I have had 2 serous relationships in my lifetime – one when I was 16 which lasts 3 years, and another which lasted 6 months. So i suppose you could say one actually, considering the second didn’t really make it that far. At university my sister met her husband, so did my cousin and so have the majority of my female friends who have paired up with my male friends, leaving me the single one out in the cold.
It’s hard to be positive this time of year, especially when the inevitable question crops up over Christmas lunch with your Nan; ‘So how’s your love life? Got a man?’ I have learnt to pre dig a hole before the massacre, falling into it with my sprouts and all. ‘You have not got long left you know!’.And that’s just it. When did being single at the age of 22 become a problem for the older generation? My mother has assured me she is not putting her nose in, but leaving dating adverts as a remedy for an aching heart is surely not minding her own business. It came to me the other day while analysing my situation that maybe, just maybe I am un-datable.

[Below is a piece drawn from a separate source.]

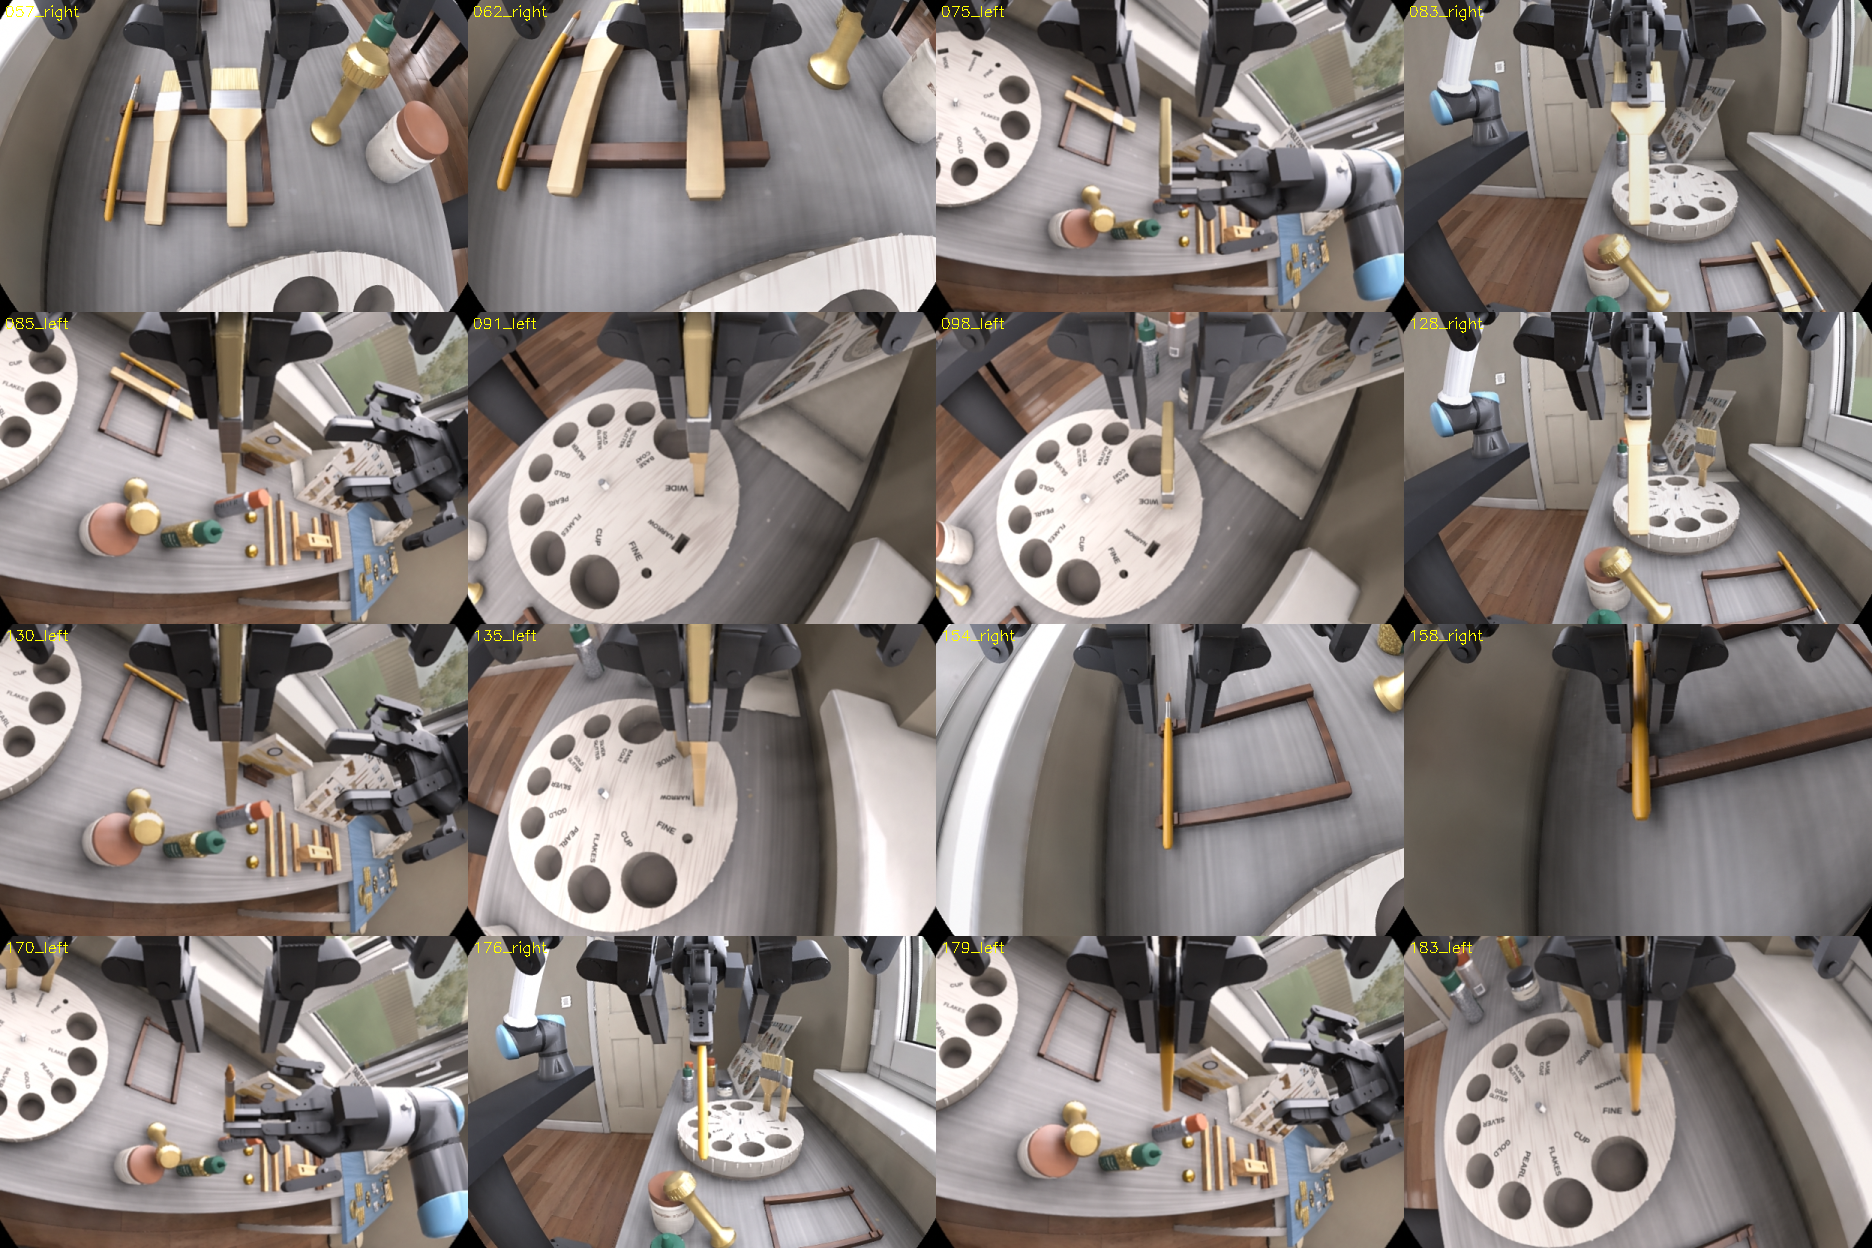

I find myself being the karaoke queen at Christmas do’s – work mates shocked to see the devil spawn that comes out after a few drinks. Those who came with partners were gripping to their arm indefinitely, while the men grinned and enjoyed my flirtatious behaviour. The next office party i was of course obliged to decline, which then left me out with the one single friend in my friendship group crying because she too felt the world would end if she didn’t find love this Christmas.
I have been single for over a year, and in that space of time I have had the odd fling but namely with the one person who un be known to them thinks it’s just a ‘laugh’. I instead wish to shout from the rooftops ‘I love you’. Being in a society today where men run miles upon miles from commitment I have learnt to keep quiet about my actual feelings, instead opting for ‘I love being single! Who wants a man anyway’? And that’s where I am wrong. I do want a man, preferably one who can put up with my hideous renditions of ‘All I Want For Christmas ‘ by Mariah, and who is not going to run away when the slightest inch of commitment rustles his feathers.
I find myself filling these voids with Vodka, and let’s be honest here, a woman necking back neat paint stripper while chanting ‘I don’t need a man to make me feel good’ isn’t the right way about it. So maybe this Christmas my mum is right. I should avoid the usual hangouts, nurse a mauled wine instead of double vodka and try out this ‘Festive Dating’. Who knows? I could find what I have been looking for.